Consider the following diagram of a graph representing a search space.
If we start at $B$ and try to reach goal state $E$, the lowest-cost first search (LCFS) (aka uniform-cost search) algorithm fails to find a solution. This is because, $B$ selects $A$ over $C$ to expand as $f(A)=g(A)=36 < f(C)=g(C)=70$. $f(n)$ is the cost function of node $n$, and $g(n)$ is the cost of reaching node $n$ from the start state. Continuing further, from $A$, LCFS will now select $B$ to expand, which in turn will select $A$ again over $C$. This leads to an infinite loop. This shows LCFS is incomplete (not guaranteed to find a solution, if one exists).

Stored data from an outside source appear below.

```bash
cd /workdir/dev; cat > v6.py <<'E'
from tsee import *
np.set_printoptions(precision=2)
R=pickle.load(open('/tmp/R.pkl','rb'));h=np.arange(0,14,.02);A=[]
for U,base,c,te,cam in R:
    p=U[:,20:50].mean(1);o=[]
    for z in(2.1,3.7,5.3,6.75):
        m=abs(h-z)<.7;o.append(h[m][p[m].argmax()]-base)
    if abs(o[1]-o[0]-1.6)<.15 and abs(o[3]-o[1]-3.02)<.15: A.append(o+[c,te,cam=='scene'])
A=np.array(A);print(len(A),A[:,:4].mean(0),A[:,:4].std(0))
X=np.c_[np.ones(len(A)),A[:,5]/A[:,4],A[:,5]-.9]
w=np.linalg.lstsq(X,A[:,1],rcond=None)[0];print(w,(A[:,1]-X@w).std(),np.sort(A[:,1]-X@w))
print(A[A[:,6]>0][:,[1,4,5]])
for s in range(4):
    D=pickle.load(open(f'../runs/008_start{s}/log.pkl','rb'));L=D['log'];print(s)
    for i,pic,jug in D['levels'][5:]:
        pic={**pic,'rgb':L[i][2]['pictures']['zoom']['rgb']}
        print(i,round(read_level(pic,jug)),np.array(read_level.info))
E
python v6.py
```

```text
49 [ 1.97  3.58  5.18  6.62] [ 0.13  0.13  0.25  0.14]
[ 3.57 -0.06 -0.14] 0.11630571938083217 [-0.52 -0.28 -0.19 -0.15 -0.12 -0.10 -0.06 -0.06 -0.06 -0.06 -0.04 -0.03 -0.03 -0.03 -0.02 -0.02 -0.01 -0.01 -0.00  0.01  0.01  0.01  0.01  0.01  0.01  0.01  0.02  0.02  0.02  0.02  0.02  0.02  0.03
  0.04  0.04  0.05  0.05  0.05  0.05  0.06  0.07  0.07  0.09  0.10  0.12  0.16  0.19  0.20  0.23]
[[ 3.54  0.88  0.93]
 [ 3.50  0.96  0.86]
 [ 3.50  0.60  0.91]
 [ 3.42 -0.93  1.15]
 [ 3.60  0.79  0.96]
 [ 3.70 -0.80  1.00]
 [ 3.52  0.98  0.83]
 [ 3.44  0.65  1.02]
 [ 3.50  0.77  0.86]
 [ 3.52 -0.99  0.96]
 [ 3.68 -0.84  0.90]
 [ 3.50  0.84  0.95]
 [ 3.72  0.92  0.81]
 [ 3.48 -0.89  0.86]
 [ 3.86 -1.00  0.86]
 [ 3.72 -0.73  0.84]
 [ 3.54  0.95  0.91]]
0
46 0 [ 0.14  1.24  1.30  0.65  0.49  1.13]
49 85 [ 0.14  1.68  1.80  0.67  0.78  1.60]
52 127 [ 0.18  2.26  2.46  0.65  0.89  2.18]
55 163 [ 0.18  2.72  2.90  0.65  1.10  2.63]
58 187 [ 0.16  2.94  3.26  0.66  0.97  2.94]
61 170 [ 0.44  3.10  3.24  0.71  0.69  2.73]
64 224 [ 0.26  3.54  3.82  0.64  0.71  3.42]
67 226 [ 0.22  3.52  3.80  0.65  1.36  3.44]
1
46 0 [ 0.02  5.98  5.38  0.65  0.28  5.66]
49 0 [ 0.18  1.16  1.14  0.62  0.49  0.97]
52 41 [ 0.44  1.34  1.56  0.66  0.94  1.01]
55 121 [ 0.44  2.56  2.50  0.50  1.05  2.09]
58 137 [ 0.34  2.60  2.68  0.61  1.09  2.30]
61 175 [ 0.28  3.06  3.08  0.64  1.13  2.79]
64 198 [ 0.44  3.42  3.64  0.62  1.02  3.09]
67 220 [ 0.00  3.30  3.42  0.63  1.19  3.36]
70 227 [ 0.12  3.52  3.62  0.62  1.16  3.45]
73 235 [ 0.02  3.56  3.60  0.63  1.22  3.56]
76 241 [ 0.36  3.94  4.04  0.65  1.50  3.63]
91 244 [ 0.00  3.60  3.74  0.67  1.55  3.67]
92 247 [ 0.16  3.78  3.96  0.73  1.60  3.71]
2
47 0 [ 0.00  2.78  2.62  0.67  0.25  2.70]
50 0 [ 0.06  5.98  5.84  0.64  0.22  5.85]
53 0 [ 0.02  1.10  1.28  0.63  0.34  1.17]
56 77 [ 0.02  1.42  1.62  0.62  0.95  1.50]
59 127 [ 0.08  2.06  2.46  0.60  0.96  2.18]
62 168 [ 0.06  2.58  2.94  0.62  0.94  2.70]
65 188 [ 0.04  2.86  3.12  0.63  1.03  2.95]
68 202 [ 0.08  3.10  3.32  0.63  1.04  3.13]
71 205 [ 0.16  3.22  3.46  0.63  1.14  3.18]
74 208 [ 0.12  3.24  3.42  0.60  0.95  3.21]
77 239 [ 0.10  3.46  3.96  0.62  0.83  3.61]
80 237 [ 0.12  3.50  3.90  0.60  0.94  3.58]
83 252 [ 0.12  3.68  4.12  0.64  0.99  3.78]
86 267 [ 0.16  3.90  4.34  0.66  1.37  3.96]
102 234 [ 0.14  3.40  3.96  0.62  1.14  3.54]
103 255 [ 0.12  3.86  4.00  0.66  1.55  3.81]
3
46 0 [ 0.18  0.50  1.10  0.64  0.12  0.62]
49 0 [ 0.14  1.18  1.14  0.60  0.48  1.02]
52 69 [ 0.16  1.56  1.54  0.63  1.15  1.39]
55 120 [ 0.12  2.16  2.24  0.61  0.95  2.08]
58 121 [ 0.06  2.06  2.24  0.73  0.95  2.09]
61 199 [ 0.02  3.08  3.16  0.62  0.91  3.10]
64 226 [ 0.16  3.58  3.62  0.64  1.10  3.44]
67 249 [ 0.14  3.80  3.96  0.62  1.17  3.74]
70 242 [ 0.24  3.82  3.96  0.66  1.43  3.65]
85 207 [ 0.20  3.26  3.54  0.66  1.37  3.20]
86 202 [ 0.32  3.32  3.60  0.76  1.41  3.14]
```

For A*, we define $f(n)=g(n)+h(n)$, where $h(n)$ is the expected cost of reaching goal state from node $n$. If we define Manhattan distance ($L_0$ norm) for $h(\cdot)$, books (such as Artificial Intelligence: A Modern Approach (3rd Ed) by Stuart Russell and Peter Norvig) says A* is bound to find the solution (since it exists). However, I couldn't find how. Using, A*, $B$ will still select $A$ since $f(A)=36+(h(A)=40)=76 < f(C)=70+(h(C)=30+50)=150$. You see, this means, when $A$ expands back $B$, $B$ will again select $A$, and an infinite loop ensues.
What am I missing here?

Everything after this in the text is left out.